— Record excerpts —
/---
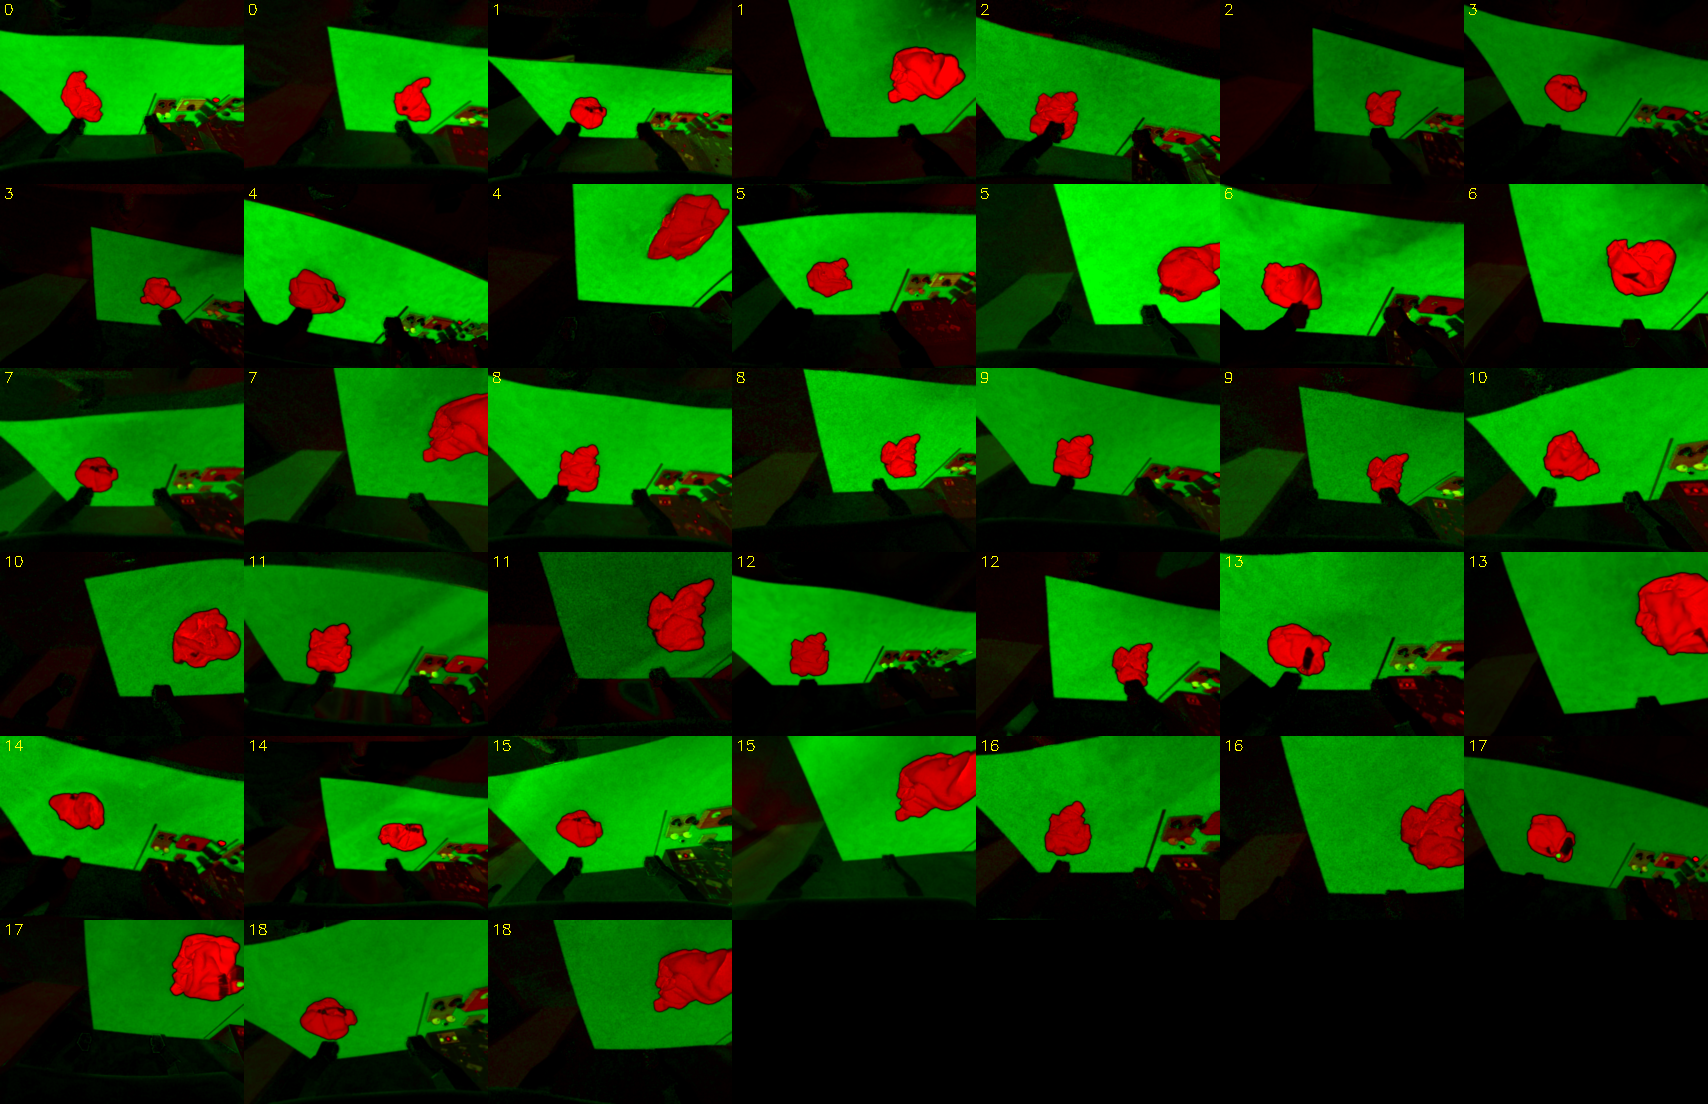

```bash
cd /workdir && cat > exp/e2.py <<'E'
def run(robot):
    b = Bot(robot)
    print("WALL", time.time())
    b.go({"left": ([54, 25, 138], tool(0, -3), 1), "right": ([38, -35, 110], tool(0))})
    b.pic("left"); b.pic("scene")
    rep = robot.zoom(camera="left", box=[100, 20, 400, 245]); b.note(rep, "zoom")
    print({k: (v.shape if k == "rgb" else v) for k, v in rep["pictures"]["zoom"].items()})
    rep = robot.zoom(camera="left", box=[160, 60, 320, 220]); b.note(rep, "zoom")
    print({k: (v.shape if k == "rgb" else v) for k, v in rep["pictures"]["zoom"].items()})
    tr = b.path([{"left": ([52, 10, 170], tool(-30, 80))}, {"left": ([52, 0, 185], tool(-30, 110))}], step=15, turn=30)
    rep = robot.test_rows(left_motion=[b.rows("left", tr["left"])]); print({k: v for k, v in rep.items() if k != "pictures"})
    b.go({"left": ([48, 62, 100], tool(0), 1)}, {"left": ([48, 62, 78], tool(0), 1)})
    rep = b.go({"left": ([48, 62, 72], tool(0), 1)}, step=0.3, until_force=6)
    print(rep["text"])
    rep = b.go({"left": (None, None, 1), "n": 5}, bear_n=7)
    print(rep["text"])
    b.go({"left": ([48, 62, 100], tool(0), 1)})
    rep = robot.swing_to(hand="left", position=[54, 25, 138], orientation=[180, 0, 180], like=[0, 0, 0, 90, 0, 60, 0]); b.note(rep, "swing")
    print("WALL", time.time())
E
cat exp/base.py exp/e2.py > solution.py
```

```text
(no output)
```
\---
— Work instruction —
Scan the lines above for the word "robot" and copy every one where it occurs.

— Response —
def run(robot):
    b = Bot(robot)
    rep = robot.zoom(camera="left", box=[100, 20, 400, 245]); b.note(rep, "zoom")
    rep = robot.zoom(camera="left", box=[160, 60, 320, 220]); b.note(rep, "zoom")
    rep = robot.test_rows(left_motion=[b.rows("left", tr["left"])]); print({k: v for k, v in rep.items() if k != "pictures"})
    rep = robot.swing_to(hand="left", position=[54, 25, 138], orientation=[180, 0, 180], like=[0, 0, 0, 90, 0, 60, 0]); b.note(rep, "swing")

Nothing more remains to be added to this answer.